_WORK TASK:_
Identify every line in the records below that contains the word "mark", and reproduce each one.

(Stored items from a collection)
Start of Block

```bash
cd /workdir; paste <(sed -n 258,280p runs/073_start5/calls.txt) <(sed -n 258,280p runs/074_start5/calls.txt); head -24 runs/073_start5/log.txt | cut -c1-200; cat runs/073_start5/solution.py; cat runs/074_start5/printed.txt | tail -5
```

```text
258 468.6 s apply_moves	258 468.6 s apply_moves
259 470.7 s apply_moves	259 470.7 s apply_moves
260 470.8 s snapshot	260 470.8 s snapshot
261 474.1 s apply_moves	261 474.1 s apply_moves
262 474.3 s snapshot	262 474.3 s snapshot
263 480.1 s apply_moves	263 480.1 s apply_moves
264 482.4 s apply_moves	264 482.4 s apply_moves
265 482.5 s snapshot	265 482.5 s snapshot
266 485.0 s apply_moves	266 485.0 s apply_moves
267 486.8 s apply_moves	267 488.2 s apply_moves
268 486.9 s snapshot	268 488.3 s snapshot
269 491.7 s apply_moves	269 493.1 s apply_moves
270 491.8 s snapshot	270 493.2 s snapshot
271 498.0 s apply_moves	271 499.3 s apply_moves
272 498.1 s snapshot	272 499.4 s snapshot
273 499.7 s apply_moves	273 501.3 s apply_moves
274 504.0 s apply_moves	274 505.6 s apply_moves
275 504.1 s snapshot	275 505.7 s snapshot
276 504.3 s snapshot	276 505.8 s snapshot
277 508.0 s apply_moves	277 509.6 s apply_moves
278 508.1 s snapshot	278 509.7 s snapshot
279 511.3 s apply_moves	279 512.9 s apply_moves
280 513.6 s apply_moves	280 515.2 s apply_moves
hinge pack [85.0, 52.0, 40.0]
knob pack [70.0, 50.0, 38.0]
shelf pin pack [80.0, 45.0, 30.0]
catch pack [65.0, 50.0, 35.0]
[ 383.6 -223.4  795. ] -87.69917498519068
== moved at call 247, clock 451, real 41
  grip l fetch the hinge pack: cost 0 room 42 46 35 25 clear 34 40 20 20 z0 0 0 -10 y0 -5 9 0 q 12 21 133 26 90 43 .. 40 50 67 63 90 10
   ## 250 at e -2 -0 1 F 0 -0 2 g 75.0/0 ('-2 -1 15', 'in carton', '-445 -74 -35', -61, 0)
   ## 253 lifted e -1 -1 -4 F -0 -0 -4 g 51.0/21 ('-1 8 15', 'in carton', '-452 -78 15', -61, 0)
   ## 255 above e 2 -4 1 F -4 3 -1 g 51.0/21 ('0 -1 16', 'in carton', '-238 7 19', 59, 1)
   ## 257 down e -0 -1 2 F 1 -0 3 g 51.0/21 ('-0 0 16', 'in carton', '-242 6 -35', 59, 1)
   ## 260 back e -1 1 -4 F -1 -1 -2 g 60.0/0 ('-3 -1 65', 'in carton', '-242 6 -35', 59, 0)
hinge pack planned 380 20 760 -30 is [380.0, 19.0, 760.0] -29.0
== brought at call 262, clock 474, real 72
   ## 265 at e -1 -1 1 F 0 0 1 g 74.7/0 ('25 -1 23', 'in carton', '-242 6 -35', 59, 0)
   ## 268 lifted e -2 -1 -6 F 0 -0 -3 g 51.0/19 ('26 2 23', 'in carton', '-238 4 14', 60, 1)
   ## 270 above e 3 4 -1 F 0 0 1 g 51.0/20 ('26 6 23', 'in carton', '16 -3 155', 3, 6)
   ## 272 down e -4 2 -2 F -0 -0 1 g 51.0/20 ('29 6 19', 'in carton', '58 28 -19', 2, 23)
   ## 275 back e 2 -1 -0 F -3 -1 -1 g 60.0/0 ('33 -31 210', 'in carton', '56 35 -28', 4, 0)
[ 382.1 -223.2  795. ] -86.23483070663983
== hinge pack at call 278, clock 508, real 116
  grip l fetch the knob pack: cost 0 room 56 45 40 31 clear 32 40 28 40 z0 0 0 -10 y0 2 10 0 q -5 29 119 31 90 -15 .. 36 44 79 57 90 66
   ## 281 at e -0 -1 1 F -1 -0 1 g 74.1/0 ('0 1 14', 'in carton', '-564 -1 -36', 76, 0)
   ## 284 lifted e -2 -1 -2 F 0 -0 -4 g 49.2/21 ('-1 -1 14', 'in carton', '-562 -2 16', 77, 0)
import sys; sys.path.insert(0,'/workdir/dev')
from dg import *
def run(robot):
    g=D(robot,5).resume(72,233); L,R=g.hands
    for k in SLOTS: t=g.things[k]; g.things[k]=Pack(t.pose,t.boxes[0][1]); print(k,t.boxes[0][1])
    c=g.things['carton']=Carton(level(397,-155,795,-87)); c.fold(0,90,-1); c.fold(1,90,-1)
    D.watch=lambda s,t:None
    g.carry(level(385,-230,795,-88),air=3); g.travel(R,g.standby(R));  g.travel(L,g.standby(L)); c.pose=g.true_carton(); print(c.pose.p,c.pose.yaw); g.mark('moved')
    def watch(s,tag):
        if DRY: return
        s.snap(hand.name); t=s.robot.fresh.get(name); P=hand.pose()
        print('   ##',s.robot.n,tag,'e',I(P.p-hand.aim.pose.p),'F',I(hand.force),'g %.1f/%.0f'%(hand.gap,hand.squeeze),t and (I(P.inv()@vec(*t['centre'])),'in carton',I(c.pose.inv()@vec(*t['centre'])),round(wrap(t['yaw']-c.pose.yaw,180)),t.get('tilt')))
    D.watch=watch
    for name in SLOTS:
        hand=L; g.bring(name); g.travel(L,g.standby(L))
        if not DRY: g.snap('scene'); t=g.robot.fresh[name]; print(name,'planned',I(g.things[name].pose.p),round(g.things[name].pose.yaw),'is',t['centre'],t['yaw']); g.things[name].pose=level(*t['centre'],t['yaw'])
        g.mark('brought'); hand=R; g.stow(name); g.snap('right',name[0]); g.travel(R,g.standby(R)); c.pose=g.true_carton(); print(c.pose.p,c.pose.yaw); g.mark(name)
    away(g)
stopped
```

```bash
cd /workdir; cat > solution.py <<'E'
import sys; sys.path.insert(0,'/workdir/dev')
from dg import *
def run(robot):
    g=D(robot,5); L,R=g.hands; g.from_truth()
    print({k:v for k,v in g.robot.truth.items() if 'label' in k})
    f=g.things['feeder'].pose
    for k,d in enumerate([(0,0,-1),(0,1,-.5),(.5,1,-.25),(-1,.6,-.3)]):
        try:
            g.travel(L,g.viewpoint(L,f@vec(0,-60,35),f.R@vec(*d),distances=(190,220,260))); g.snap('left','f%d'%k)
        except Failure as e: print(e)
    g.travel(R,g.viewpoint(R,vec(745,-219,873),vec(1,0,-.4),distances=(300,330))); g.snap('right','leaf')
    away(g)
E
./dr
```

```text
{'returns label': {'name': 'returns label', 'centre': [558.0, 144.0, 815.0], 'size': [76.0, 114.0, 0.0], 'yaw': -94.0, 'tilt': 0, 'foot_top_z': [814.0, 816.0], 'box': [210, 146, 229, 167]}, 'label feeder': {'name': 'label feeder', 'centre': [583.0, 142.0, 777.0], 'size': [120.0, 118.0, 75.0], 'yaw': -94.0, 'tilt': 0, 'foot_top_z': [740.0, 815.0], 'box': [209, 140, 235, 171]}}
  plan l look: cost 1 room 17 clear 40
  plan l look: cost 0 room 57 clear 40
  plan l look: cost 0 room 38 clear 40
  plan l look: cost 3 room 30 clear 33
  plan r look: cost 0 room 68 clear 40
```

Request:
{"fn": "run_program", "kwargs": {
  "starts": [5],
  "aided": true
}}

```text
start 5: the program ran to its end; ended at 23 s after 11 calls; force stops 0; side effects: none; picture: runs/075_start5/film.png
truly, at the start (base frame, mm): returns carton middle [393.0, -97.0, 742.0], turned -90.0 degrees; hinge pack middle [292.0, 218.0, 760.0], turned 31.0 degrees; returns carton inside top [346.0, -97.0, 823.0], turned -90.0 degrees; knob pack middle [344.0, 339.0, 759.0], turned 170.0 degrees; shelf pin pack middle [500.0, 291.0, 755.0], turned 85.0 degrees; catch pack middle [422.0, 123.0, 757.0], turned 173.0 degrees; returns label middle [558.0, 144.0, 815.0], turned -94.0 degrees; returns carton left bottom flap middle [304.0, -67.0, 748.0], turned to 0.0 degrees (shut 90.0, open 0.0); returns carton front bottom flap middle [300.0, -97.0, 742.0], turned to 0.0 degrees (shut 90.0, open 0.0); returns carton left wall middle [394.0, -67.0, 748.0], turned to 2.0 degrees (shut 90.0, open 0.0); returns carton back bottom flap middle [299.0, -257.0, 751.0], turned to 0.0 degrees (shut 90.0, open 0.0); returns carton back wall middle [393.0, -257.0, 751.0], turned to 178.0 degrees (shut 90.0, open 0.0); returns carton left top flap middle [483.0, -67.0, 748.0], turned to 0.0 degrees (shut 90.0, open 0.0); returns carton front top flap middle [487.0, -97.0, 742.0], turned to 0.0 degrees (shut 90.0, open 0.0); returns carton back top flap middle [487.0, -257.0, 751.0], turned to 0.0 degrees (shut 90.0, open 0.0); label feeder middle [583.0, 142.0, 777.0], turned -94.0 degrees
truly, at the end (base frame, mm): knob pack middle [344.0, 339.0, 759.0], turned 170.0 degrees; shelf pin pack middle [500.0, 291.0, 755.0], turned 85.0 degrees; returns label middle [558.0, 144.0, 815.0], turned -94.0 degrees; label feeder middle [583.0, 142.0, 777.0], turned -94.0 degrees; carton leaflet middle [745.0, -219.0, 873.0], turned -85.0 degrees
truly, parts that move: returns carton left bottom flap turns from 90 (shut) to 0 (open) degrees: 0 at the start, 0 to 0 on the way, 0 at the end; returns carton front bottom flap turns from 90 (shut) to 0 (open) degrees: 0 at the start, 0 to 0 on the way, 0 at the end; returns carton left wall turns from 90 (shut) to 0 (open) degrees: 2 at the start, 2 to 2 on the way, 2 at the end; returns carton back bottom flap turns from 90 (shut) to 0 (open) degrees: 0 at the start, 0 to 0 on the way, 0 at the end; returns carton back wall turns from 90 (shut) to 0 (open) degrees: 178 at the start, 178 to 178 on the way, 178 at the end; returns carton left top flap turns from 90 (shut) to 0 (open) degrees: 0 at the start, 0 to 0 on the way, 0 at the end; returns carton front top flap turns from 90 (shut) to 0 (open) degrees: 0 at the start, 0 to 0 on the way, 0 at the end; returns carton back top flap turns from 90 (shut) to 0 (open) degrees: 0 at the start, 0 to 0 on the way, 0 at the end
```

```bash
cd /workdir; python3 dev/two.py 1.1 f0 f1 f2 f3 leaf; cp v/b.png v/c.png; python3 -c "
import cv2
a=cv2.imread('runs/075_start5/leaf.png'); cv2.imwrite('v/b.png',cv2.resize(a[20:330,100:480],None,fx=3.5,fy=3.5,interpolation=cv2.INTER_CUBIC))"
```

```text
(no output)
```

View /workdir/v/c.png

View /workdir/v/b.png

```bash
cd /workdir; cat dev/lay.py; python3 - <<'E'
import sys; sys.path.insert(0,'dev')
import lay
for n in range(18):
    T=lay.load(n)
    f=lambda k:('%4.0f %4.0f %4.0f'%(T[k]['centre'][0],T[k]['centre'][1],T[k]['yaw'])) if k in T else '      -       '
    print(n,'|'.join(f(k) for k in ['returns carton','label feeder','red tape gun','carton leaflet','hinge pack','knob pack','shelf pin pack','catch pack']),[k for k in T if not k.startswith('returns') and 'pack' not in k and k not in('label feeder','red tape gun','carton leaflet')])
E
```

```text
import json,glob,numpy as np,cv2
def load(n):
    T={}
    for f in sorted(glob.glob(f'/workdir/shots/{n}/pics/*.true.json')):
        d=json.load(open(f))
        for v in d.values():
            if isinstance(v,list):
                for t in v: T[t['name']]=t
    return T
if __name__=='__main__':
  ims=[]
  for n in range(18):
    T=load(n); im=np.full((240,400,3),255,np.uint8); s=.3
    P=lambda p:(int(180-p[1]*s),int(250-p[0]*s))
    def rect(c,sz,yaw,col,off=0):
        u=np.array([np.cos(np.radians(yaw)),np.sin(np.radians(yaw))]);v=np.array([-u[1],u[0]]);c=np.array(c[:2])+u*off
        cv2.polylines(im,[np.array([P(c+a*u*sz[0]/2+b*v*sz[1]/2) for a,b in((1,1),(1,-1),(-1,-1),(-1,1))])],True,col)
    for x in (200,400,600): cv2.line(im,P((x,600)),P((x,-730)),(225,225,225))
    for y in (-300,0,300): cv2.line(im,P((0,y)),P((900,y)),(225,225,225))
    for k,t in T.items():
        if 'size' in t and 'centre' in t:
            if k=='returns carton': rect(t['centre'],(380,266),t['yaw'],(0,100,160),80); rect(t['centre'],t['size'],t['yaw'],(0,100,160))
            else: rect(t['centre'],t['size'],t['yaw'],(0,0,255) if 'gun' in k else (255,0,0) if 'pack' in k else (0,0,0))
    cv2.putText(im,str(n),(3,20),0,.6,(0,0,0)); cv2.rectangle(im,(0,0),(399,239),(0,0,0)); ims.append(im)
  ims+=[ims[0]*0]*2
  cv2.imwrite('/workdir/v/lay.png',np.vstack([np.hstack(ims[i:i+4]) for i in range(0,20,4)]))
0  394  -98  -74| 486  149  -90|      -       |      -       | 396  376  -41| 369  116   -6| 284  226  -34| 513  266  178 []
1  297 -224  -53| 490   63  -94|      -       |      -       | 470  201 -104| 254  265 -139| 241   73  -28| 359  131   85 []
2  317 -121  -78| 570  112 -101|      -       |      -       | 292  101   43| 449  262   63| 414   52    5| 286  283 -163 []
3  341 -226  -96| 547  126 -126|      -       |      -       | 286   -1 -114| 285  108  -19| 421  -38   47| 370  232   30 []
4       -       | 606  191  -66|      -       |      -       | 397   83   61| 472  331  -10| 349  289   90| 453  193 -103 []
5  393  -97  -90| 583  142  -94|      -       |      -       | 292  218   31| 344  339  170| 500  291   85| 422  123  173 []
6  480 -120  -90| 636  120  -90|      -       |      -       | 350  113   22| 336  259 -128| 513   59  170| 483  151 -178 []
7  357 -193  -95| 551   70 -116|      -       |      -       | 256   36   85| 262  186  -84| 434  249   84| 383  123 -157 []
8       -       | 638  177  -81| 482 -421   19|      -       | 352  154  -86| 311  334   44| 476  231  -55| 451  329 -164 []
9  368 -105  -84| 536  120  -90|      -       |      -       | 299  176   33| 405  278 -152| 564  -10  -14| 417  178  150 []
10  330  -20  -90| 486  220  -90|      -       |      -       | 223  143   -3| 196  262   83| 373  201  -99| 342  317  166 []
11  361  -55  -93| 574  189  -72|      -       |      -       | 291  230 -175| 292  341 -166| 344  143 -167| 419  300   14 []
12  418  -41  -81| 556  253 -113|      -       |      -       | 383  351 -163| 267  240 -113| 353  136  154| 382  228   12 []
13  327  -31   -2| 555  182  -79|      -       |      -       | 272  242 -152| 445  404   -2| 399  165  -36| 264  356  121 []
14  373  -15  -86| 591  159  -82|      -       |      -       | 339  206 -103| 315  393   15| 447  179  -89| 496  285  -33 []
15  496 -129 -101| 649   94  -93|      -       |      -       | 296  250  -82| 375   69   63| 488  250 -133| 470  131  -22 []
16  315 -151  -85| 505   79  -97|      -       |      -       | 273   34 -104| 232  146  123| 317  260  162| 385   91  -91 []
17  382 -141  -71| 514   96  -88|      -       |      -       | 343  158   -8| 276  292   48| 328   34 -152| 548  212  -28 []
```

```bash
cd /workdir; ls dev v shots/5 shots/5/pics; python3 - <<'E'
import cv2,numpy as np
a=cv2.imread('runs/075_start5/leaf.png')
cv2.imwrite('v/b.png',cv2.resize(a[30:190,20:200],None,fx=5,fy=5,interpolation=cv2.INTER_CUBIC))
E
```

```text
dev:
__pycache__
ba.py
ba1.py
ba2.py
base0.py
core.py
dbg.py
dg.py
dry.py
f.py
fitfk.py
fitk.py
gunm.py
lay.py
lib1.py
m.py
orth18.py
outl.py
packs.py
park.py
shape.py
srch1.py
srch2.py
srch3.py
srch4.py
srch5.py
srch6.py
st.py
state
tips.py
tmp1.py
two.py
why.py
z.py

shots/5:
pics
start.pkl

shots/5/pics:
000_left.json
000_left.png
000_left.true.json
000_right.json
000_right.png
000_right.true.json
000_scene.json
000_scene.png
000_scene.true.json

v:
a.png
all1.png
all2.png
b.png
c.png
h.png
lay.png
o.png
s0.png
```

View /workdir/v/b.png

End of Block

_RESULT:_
    g.carry(level(385,-230,795,-88),air=3); g.travel(R,g.standby(R));  g.travel(L,g.standby(L)); c.pose=g.true_carton(); print(c.pose.p,c.pose.yaw); g.mark('moved')
        g.mark('brought'); hand=R; g.stow(name); g.snap('right',name[0]); g.travel(R,g.standby(R)); c.pose=g.true_carton(); print(c.pose.p,c.pose.yaw); g.mark(name)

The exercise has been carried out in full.